Cosine theorem on the sphere

The cosine theorem on a sphere is an interesting relation that holds for a spherical triangle. One of it’s main applications is the computation of the air distance between two geographical points given by their latitude – longitude coordinates (I’ll show how in the next post).

Consider the spherical triangle NA'B' (see figure). The cosine theorem express a relation between the angles a, b, c and u which I’ll prove with basic geometry knowledge.

First of all note that AN and BN have nothing to do with the problem, they are just an auxiliary construction used for the proof.
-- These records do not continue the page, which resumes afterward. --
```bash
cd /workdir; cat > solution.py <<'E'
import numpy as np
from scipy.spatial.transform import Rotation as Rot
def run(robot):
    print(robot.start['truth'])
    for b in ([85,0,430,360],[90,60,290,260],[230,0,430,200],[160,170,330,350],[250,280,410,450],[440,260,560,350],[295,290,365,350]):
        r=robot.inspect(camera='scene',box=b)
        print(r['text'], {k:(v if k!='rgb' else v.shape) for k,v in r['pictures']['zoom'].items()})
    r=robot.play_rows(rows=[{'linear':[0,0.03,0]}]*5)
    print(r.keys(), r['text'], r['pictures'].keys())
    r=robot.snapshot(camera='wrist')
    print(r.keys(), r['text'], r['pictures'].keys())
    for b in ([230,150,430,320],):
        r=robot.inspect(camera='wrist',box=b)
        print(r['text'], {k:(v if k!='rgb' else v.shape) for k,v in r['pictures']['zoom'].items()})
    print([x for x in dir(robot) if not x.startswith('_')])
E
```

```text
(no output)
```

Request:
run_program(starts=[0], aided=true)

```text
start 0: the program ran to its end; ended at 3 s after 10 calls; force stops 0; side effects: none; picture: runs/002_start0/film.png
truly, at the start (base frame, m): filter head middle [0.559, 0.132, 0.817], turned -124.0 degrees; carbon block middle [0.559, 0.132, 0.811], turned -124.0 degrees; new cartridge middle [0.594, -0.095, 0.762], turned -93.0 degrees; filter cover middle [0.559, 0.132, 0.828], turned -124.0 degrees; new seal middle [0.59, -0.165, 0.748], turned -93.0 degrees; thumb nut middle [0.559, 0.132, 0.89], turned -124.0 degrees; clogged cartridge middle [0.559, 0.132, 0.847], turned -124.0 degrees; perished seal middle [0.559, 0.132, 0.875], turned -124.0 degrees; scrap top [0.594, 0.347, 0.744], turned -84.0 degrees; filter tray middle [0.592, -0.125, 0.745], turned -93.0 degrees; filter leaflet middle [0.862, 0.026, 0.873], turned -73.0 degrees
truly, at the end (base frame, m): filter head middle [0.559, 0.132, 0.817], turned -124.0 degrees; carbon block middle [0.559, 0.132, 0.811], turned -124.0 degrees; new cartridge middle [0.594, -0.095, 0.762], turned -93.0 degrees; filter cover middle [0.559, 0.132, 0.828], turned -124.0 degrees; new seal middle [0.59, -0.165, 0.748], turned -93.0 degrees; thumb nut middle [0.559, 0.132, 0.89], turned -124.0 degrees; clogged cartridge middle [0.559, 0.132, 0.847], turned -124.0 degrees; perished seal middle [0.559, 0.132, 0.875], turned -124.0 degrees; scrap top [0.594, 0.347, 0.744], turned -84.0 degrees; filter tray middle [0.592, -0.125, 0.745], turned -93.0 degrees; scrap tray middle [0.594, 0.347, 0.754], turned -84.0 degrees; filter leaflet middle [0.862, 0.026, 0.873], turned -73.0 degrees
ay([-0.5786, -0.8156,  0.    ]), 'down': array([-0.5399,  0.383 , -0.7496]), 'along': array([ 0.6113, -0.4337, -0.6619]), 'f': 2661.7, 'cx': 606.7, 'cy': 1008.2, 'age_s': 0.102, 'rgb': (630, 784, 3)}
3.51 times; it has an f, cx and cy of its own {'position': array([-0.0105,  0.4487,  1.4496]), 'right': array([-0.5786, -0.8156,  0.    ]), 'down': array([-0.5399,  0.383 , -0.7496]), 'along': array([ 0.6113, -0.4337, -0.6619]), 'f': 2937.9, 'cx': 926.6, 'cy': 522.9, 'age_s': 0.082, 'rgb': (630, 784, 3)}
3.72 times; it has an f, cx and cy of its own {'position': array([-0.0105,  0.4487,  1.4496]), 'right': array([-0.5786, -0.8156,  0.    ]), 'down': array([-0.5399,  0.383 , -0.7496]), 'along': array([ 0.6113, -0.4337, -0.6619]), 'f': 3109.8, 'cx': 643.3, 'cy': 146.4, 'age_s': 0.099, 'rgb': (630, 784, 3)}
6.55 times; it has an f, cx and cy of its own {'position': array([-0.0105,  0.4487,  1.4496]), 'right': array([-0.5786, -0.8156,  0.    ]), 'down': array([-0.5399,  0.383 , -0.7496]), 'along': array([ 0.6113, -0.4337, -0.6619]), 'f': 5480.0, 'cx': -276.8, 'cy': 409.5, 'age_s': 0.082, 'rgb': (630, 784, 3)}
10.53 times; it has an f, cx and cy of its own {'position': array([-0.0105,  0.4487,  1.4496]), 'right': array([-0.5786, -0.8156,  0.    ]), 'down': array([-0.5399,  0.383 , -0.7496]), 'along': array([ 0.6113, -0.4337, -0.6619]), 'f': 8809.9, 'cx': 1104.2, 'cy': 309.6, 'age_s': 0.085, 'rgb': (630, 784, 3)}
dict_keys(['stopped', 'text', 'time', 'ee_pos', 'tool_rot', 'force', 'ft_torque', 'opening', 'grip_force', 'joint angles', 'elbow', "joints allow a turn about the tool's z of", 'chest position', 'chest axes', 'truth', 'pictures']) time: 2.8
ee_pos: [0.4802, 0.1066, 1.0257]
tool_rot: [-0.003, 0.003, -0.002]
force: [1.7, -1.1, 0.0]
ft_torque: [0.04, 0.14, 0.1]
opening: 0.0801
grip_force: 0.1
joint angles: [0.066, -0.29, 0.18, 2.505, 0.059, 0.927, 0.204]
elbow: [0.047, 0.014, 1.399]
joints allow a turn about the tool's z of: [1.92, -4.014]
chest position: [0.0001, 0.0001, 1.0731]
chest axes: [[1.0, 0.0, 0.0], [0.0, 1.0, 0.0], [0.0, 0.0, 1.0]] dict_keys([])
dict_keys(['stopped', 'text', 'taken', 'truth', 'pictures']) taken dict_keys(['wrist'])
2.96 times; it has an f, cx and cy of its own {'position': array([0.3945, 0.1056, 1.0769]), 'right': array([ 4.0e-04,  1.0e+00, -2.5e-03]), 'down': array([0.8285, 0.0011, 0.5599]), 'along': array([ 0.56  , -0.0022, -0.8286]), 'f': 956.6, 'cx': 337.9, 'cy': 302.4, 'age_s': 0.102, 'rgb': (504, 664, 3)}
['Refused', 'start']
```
So first look only at the sphere and ignore AA', AN, B'B, BN, AB.

Then let’s consider AN the tangent to the arc A'N in the point N, and BN, the tangent to the arc B'N in the point N. Thus we’ll have AN||A''O and BN||B''O.
To prove the spherical cosine theorem the length of the segment AB can be written in two different ways: using cosine theorem in the triangle NAB and using cosine theorem in the triangle OAB.

Note that OAN is a right triangle(N being the right angle) because AN is a tangent to the sphere. Thus AN = R \cdot tg(a)  and OA = \frac{R}{ cos(a)}. Note that ON=R. Take it slowly to understand it, and make sure you visualise correctly the 3D figure :).  (*)

Same for triangle OBN we get: BN = R \cdot tg(b) and OB = \frac{R}{cos(b)}. (**)

From the cosine theorem in triangle OAB we get:
AB^2 = OA^2 + OB^2 - 2 \cdot OA \cdot OB \cdot cos(c)

Note that the angle ANB is u. From generalised cosine theorem in NAB we get:
AB^2 = NA^2 + NB^2 -2 \cdot NA \cdot NB \cdot cos(u)

It follows that: OA^2 + OB^2 - 2 \cdot OA \cdot OB \cdot cos(c) = NA^2 + NB^2 -2 \cdot NA \cdot NB \cdot cos(u)

Replacing with the values computed in (*) and (**) leads to:

\left(\frac{R}{cos(a)}\right)^2+\left(\frac{R}{cos(b)}\right)^2-2 \cdot \frac{R^2 \cdot cos(c)}{cos(a) \cdot cos(b)} =
\left(\frac{R \cdot sin(a)}{cos(a)}\right)^2+\left(\frac{R \cdot sin(b)}{cos(b)}\right)^2-2 \cdot \frac{R^2 \cdot sin(a) \cdot sin(b) \cdot cos(u)}{cos(a) \cdot cos(b)}

Now add the fractions on both sides of the equality by making them have the same denominator, and divide both sides by R^2:
cos(b)^2 + cos(a)^2 - 2 \cdot cos(a) \cdot cos(b) \cdot cos(c)=sin(a)^2 \cdot cos(b)^2 + sin(b)^2 \cdot cos(a)^2 - 2 \cdot sin(a) \cdot sin(b) \cdot cos(a) \cdot cos(b) \cdot cos(u) (***)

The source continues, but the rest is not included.